Friday 11 September 2015

KFC and gastro

On Thursday night my 2 year old daughter started throwing up about 4.30pm and continued to do so every half an hour.  By 7pm the poor little soul was exhausted and miserable and Mum couldn't take any more...so off to the hospital we went (I should mention, as I've noticed a few Americans have joined, that this service is free in Australia).

The staff were really kind, telling us there were several cases of gastro going around.  We were put in the "handle with gloves" bays and my daughter soon relaxed after some anti-nausea medication. I was super impressed with their non judgmental approach.  I was never made to feel like an "over reacting" Mum.   I was musing on this, when I overheard a doctor tell the family in the bay nextdoor to monitor their daughter's diet.

"No probs" said the Dad casually
The doctor went on to recommend "no dairy, lots of veggies and plenty of fluids....avoid soft drink" there was an almost pleading tone to the doctor's voice.

Soft drink!  Who on earth would give their child a can of Coke straight after a fit of Gastro?!  And it only got worse - when I walked past to leave I saw the child (maybe 6 or 7 years old) eating a big box of KFC.  When I saw this, all judgments left me and I was overwhelmed by a genuine sadness - where are our health and education systems failing that some people have so little nutritional understanding?  Or perhaps what is even more frustrating is that we've built a food supply chain that can sell a box of fat-covered chemicals at a much cheaper price than fresh food...

Now I'm no Saint - who doesn't enjoy a McDonald's chocolate sundae (sauce on the bottom and top thanks) every now and again.  And perhaps, just maybe, that is the only food option these parents had available to them.....?


Friday 4 September 2015

18 months to live - what would you do?

Mr TJ is my Dad's bestie from High School - they have a friendship that has spanned 50 odd years, several countries, a couple of marriages, business ups and downs and a health scare or two...(may you all have a friend like this xo)

I met TJ when I was little, really little and he seemed like the biggest human being on earth!  He is very tall and generously proportioned but I have never been scared of him even when I only came up to his knee caps.  He is kind to the core and has a hearty, warm and frequently-used laugh.  He is the personification of the image we push to our children of Santa.
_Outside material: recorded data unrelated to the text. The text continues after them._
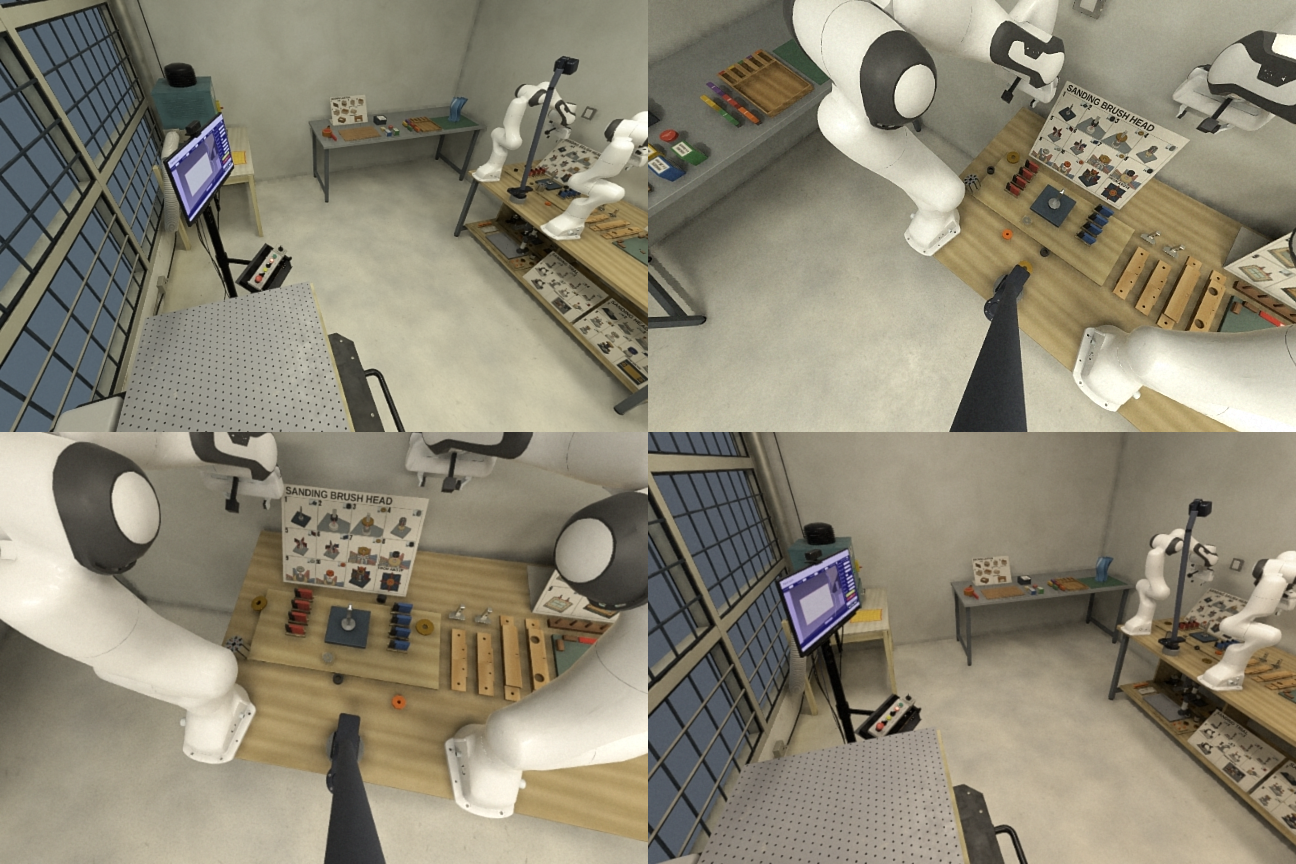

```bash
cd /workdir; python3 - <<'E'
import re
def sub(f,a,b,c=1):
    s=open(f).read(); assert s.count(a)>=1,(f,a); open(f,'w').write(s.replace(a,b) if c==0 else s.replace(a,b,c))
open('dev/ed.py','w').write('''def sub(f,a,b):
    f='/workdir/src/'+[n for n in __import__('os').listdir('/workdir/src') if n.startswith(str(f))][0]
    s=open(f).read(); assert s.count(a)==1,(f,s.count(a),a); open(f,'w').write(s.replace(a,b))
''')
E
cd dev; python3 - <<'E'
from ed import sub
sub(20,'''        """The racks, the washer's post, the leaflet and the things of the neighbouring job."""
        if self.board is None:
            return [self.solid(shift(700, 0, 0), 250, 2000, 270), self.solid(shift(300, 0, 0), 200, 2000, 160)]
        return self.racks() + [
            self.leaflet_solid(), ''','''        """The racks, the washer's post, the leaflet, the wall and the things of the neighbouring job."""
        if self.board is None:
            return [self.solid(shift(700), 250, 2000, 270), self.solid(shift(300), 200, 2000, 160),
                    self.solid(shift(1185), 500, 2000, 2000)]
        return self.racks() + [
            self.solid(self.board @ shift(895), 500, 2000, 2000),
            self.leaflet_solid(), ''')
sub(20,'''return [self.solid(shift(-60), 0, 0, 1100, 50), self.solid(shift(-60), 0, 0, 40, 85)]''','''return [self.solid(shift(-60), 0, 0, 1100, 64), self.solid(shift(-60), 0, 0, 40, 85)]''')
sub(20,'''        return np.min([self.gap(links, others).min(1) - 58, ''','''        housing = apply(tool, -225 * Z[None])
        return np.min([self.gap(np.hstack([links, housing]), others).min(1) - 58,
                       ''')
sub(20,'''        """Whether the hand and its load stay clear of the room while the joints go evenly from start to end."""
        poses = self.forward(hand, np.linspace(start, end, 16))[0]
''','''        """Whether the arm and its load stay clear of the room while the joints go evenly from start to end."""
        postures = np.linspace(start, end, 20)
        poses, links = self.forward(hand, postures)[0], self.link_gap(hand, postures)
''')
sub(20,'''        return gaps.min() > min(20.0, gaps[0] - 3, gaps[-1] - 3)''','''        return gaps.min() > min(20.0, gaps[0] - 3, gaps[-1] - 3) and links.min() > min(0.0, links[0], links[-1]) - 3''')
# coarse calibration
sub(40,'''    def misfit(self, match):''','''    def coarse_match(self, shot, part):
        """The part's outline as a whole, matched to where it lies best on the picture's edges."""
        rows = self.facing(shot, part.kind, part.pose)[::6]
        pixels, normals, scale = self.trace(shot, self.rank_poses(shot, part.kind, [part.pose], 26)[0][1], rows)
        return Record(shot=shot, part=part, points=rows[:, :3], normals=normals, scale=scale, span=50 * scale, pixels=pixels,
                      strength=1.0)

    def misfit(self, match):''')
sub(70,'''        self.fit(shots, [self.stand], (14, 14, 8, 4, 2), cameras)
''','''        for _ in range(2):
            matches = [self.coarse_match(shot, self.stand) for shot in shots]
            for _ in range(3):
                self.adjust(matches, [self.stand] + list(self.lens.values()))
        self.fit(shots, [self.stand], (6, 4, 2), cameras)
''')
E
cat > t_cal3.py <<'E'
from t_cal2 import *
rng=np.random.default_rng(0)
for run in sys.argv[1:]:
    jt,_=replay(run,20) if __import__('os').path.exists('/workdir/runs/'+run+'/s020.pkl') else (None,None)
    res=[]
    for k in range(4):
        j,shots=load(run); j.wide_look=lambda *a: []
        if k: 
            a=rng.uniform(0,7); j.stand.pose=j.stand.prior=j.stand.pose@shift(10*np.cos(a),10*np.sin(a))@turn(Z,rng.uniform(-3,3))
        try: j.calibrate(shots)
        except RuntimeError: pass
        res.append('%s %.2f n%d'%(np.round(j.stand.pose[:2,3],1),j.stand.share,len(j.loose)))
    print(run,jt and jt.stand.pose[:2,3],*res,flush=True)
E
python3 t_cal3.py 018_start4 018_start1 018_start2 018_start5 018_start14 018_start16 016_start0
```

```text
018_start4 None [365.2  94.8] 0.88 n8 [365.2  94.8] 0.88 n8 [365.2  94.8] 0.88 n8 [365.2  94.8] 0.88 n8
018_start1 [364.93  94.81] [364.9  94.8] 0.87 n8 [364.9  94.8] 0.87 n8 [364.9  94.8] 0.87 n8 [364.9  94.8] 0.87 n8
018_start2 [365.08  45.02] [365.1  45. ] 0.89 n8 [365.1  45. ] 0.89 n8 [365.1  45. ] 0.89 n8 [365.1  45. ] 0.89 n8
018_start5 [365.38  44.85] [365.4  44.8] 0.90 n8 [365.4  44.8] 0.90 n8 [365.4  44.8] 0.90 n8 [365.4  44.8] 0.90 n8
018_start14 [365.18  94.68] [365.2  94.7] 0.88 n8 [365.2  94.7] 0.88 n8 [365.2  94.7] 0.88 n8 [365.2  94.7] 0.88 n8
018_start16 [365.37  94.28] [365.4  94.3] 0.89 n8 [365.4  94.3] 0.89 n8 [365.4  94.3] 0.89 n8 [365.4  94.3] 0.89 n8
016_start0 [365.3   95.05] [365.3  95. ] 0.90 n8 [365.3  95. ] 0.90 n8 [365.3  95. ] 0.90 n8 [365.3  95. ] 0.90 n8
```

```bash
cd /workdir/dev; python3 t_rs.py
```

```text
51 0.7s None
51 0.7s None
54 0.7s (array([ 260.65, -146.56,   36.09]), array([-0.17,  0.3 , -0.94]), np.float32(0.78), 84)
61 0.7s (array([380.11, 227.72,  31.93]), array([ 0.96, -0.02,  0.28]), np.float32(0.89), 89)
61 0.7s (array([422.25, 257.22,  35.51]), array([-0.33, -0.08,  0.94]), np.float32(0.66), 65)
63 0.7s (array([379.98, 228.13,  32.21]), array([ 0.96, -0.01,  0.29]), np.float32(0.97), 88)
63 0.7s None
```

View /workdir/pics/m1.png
TJ has devoted his life to protecting our marine life particularly from large, foreign (and often illegal) fishing vessels.  I am sure his intimidating frame and big, burly voice helped him on the job (but I'd rather keep the Santa Clause imagery!).  It's a particular type of lifestyle - endless patrolling of the sea and complete exposure to the sun...the latter of which will ultimately cost him his life.  TJ has Grade 4 skin cancer and has been given 18 months to live.

I had the privilege of talking to him in person yesterday and was amazed at his strength and humbled at the dignity he displayed in sharing this horrible information.  I'm not sure if I used the right words to comfort him or whether that's even my role to play.  At some points in the conversation I had no words at all...but perhaps that's OK too. Being sad, being angry and being uncomfortable are 'right' emotions.   The two overriding emotions for me were:

1. ANGER:  He is too young and the world, his world, will be sadder without him.  It sucks and it's not fair.  This gentle giant (rather fittingly) had 2 daughters and now 3 granddaughters - ask any of them if there is a silver lining!!!
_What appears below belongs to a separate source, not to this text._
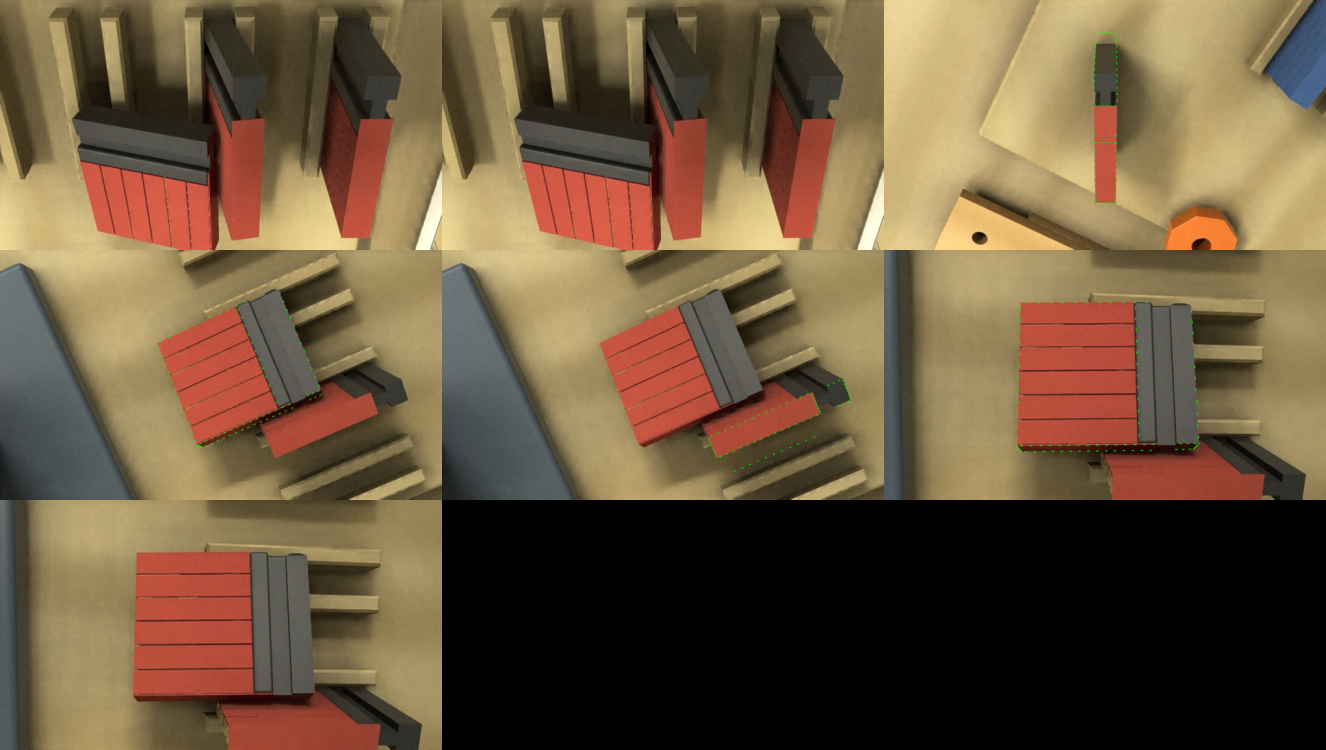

2. GRATEFULNESS:  I caught my Cancer early, I have two beautiful children, a loving family amazing friends and the 'leave-pass' to tell them all, whenever I can, that they rock :)

I can do little to help TJ - I'm not a doctor and my quest for wellness guru status is largely failing as I allow myself to get drawn back in to the Busy Delusion.  I think I'm writing this blog to let him know how I have always viewed him - brave, kind, honourable and just a little bit cheeky.  Now fight TJ - fight to prove them wrong, fight to enjoy your world, fight to see your horse make it over to the big-time Melbourne spring racing carnival!

And for the rest of us....be kind and don't stress the little things (yes, that's the sum of my philosophy today...just call me Socrates ;)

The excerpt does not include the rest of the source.